Linda Nelson is a retired school teacher of 37 years, a past president of the Iowa State Education Association, and a former member of the Iowa House.
Fool me once, shame on you. Fool me twice, shame on me. This familiar adage - like all of the good ones - rings true far too often in everyday life. We’ve all had experiences that make us shake our heads and think, “I should have known better.”
Luckily, in Pottawattamie County, we do know better. In fact, if we act now, we have an opportunity to learn our lesson and stop the County Board of Supervisors from fooling us twice.
As you read this column, decisions about how to spend $9 million in second round American Rescue Plan Act (ARPA) funds may very well be happening. If they aren’t, they’ll be happening soon. And it’s up to county residents to demand a say in how these funds are spent.
Last year, when I learned how the county supervisors planned to spend the first round of ARPA funds, I was shocked. Less so by the decisions they made - though they were shocking as well - but more so because I had no idea the decisions were being made at all. And I wasn’t the only one.
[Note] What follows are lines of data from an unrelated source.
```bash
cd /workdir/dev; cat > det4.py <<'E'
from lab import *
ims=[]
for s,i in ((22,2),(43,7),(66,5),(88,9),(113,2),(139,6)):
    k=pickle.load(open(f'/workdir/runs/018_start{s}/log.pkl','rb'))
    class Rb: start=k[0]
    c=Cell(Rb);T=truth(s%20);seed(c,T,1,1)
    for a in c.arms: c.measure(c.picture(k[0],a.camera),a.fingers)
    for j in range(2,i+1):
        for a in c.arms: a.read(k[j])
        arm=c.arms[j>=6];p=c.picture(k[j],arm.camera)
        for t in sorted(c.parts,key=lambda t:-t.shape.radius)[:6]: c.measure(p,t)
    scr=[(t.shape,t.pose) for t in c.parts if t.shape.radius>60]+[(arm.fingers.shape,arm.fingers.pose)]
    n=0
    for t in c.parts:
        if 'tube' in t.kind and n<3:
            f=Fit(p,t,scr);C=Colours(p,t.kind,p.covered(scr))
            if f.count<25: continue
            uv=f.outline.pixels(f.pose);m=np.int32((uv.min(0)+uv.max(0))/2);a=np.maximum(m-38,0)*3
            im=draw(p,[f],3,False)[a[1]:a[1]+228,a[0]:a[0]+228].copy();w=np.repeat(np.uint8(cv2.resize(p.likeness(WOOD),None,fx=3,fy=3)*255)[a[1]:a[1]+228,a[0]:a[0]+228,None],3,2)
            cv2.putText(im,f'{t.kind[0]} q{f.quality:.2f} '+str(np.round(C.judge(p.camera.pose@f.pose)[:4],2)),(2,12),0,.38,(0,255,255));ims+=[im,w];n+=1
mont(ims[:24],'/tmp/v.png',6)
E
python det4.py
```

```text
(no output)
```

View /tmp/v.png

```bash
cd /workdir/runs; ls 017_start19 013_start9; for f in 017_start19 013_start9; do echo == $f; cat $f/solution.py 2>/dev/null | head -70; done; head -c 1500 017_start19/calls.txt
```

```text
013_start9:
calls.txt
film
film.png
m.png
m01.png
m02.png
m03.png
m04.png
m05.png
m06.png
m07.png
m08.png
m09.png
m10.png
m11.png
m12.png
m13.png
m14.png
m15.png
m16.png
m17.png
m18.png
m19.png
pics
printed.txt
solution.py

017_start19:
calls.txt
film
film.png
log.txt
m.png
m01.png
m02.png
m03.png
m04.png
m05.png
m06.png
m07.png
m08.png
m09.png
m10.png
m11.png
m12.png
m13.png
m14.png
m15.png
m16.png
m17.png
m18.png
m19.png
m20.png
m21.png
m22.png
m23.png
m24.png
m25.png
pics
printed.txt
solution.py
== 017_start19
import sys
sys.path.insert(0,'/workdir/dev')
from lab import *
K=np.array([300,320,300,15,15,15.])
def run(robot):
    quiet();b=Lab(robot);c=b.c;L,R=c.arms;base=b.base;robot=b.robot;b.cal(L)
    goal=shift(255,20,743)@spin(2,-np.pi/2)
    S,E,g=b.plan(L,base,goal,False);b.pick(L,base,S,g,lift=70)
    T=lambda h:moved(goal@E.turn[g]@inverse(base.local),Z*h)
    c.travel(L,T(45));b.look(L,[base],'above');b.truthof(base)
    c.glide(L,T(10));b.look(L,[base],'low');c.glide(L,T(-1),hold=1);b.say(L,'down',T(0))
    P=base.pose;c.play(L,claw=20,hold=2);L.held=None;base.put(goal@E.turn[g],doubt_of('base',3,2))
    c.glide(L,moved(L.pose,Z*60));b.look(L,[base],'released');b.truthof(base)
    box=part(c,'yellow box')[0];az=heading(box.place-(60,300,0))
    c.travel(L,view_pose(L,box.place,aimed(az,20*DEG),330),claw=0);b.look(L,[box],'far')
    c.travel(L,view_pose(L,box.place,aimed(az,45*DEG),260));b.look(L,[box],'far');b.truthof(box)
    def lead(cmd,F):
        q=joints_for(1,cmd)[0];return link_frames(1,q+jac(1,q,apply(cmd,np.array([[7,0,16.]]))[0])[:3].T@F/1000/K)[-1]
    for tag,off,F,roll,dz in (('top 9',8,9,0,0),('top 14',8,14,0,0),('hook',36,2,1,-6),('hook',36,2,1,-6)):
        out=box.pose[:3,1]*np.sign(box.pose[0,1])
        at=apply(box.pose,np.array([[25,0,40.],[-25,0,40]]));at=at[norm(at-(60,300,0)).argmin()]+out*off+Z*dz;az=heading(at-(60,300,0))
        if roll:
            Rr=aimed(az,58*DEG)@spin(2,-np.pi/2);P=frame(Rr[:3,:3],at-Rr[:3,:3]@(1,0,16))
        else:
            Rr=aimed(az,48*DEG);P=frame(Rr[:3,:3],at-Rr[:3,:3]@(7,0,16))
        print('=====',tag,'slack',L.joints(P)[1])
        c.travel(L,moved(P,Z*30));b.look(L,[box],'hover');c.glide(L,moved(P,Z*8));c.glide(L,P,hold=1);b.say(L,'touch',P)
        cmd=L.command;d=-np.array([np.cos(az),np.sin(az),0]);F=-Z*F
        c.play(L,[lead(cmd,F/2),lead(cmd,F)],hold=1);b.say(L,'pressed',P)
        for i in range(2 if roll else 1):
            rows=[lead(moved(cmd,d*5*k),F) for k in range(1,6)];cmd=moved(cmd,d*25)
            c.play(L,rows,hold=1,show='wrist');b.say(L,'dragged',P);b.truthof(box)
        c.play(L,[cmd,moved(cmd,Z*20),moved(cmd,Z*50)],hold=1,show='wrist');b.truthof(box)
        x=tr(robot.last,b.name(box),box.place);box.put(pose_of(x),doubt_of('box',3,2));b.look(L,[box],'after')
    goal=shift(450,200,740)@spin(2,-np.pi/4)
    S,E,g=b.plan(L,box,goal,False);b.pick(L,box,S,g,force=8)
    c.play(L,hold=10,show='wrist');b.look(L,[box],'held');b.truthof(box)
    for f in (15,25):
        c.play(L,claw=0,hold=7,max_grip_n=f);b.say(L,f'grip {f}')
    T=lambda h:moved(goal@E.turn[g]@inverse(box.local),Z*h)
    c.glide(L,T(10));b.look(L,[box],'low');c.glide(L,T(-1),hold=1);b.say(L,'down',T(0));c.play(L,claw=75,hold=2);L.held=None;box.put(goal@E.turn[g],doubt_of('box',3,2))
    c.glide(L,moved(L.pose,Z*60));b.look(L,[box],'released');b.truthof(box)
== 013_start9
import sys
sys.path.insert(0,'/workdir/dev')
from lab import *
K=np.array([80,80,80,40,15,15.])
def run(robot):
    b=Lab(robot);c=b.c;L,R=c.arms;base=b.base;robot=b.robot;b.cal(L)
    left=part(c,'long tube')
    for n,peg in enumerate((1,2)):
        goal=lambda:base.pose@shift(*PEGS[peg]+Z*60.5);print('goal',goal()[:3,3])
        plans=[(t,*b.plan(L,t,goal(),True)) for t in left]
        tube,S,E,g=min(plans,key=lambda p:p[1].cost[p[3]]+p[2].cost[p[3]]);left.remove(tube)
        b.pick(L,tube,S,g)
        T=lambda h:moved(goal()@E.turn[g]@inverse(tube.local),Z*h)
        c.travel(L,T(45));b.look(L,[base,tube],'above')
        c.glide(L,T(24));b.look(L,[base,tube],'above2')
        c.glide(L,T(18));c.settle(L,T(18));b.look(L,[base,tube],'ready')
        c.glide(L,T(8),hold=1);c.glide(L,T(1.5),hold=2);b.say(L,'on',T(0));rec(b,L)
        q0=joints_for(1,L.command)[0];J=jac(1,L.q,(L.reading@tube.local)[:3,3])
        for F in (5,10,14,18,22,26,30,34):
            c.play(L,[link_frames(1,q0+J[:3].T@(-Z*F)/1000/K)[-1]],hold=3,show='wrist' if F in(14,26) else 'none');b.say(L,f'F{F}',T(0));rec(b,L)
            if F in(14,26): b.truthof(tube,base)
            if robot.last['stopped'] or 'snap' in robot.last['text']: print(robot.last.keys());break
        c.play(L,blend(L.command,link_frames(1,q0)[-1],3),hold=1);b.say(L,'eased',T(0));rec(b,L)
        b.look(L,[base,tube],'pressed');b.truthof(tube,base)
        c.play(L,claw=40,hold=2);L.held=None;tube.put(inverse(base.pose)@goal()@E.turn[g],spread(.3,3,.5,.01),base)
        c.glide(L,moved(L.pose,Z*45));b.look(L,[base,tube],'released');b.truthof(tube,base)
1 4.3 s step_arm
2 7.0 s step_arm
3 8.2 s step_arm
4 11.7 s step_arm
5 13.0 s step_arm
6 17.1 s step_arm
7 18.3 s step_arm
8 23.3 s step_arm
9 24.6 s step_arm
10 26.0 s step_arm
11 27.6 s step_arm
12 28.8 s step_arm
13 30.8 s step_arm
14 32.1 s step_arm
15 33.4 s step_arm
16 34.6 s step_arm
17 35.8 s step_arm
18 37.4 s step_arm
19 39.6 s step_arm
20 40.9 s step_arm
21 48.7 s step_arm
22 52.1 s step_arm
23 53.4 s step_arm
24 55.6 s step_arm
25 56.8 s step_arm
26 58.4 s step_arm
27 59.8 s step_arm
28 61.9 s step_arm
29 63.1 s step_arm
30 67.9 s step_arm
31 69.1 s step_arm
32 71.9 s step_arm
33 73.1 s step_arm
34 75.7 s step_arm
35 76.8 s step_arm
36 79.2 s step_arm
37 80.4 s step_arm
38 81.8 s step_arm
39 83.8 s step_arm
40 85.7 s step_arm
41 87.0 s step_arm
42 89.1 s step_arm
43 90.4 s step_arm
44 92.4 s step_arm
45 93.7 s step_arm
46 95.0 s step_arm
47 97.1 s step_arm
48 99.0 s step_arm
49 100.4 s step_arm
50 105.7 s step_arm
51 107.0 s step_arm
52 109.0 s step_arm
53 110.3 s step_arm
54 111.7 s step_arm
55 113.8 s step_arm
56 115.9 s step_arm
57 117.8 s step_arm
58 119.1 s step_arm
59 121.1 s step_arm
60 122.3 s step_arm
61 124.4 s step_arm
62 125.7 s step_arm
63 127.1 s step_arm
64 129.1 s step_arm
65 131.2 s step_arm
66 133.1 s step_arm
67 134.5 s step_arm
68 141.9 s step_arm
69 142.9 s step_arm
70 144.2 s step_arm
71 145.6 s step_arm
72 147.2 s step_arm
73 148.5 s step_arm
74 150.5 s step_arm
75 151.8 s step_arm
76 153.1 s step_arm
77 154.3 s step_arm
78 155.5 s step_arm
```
My friends at United Today, Stronger Tomorrow contacted nearly 10,000 county residents and discovered that many were only just learning that the ARPA funding had come, and by then, had also gone.
How is it possible that five people decided how to spend a total $18 million meant for the county’s recovery from the COVID-19 pandemic, without asking county residents for their input?
It’s bad practice and anathema to how elected officials should operate. When I was president of the Iowa State Education Association, representing 34,000 classroom teachers and other licensed professional staff, school support staff workers, retired teachers, area education agency employees, community college faculty, and future teachers, I traveled to 400 Iowa communities over two two year terms. I met with the folks I represented, because that’s what elected leaders are supposed to do.
From labor leaders to mayors to student council presidents: how can you succeed at your job - to represent the people - if you don’t know what’s important to the people?
You can’t. And neither can the Pottawattamie County Board of Supervisors.
We must demand a public input period before allocation decisions are made for the second round of ARPA funds. The County Board of Supervisors should willingly, eagerly, meet with county residents in town halls, churches, schools, and wherever there is access for folks in both rural parts of the county and Council Bluffs.
Elected officials shouldn’t be in the business of trying to fool their constituents, but when they are, they only get to do it once.